Understanding Genetic Algorithms

    Genetic algorithms closely resemble the biological model of chromosomes and genes. Individual organisms in a genetic algorithm generally consist of a single chromosome. These chromosomes are composed of genes. By manipulating the genes, new chromosomes are created, which possess different traits. These manipulations occur through crossover and mutation, just as they occur in nature. Crossover is analogous to the biological process of mating, and mutation is one way in which new information can be introduced into an existing population.

Understanding Genes

    In a genetic algorithm, genes represent individual components of a solution. This is a very important concept in the analysis of a problem for which a genetic algorithm is to be used. To effectively solve a problem, you must determine a way to break it into its related components, or genes. The genes will then be linked together to form a chromosome. Life forms in this simulation consist of a single chromosome; therefore, each chromosome will represent one possible solution to a problem.

    Later in this chapter, we will examine the traveling salesman problem. You will be shown how to decompose the solution for this problem into individual genes. Additionally, in this chapter you will be shown how to make the individual weights in a neural network represent the genes in the chromosome.

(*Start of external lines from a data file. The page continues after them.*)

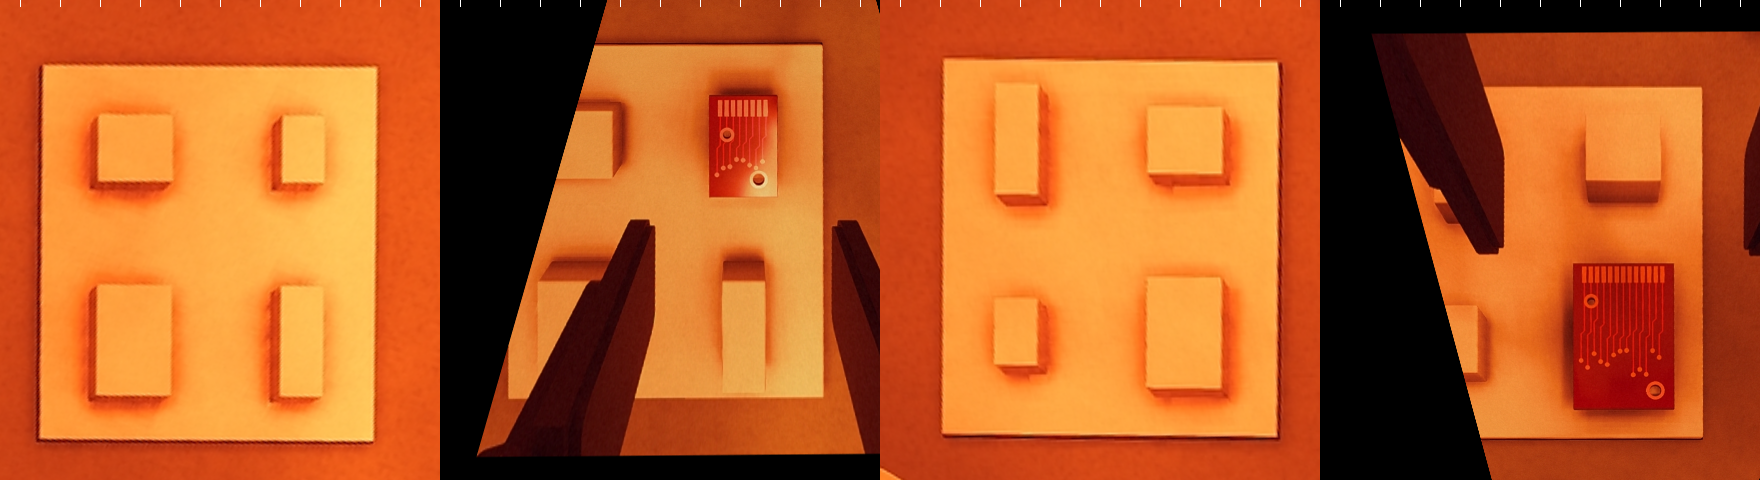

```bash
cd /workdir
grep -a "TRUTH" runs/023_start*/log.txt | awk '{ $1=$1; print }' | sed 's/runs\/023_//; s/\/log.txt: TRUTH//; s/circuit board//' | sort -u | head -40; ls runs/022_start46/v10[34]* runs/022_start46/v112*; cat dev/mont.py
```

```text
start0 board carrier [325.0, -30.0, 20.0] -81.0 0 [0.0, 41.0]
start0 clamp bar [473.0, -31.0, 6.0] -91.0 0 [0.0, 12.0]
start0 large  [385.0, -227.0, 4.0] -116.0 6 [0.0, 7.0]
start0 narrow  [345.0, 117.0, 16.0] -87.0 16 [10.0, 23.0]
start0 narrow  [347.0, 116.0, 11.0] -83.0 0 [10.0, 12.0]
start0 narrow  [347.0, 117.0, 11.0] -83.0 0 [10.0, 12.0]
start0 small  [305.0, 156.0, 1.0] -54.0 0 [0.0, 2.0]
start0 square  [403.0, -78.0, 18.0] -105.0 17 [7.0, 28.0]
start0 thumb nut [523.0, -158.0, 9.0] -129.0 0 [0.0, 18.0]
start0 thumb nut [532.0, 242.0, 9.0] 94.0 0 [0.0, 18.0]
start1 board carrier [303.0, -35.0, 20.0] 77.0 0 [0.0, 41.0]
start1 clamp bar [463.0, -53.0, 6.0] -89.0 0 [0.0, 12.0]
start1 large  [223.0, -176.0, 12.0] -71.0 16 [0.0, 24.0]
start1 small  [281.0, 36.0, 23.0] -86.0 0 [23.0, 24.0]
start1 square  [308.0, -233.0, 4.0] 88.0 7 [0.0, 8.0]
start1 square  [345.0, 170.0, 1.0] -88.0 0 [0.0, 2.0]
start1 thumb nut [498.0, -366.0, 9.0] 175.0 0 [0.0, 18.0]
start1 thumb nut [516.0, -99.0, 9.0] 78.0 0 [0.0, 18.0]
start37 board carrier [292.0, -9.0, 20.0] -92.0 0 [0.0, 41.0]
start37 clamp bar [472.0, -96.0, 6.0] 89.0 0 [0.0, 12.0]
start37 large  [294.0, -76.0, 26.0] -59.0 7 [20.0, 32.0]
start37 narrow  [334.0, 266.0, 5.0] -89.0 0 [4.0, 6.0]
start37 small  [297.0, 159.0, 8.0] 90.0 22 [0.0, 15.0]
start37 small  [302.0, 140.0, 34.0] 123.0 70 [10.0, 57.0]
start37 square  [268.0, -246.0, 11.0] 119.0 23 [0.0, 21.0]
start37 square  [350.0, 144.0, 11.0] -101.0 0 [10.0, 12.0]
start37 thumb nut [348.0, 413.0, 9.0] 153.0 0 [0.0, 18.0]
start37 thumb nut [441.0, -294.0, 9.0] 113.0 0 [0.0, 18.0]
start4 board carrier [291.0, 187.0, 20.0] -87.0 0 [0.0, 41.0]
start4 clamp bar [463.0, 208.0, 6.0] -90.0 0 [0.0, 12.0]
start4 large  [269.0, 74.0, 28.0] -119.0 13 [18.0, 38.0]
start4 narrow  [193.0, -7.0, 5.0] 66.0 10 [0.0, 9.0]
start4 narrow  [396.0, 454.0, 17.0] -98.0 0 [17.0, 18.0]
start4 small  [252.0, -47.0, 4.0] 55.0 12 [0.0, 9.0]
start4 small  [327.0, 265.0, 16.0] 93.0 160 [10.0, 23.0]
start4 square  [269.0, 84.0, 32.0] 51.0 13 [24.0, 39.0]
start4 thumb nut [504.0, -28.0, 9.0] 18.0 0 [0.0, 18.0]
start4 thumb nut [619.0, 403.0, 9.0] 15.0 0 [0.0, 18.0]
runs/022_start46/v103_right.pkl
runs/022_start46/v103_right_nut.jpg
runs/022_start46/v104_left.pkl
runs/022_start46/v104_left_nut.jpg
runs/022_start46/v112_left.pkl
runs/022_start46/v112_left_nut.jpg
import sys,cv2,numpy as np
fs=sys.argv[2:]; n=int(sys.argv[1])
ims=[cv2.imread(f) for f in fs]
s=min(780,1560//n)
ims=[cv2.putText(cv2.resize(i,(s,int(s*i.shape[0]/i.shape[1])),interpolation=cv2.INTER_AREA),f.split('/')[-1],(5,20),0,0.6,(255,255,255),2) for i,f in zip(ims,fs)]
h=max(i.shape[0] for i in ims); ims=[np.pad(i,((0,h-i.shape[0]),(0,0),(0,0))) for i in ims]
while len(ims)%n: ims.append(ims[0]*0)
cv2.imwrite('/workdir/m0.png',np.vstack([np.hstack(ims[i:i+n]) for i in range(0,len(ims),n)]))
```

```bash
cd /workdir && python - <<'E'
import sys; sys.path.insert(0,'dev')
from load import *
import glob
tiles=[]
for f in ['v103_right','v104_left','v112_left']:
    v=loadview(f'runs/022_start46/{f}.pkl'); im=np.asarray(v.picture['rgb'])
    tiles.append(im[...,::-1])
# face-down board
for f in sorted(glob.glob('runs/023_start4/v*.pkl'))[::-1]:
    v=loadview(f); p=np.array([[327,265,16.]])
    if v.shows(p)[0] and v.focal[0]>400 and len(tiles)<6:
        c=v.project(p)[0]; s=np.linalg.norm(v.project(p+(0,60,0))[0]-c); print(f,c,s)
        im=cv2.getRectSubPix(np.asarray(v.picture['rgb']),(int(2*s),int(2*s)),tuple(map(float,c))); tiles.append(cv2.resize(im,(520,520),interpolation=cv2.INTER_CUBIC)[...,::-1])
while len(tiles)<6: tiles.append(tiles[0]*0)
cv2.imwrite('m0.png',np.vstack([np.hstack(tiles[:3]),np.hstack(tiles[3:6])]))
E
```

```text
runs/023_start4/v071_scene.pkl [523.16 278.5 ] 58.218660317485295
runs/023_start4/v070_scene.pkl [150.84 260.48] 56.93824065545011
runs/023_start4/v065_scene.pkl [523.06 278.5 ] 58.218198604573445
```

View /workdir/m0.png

    It is important to note that there is a finite number of genes that are used. Individual genes are not modified as the organisms evolve. It is the chromosomes that evolve when the order and makeup of their genes are changed.

Understanding Chromosomes

    As explained above, each organism in our genetic algorithm contains one chromosome. As a result, each chromosome can be thought of as an “individual” or a solution composed of a collection of parameters to be optimized. These parameters are genes, which you learned about in the previous section. Each chromosome is initially assigned a random solution or collection of genes. This solution is used to calculate a “fitness” level, which determines the chromosome’s suitability or “fitness” to survive—as in Darwin’s theory of natural selection. If a chromosome has a high level of “fitness,” it has a higher probability of mating and staying alive.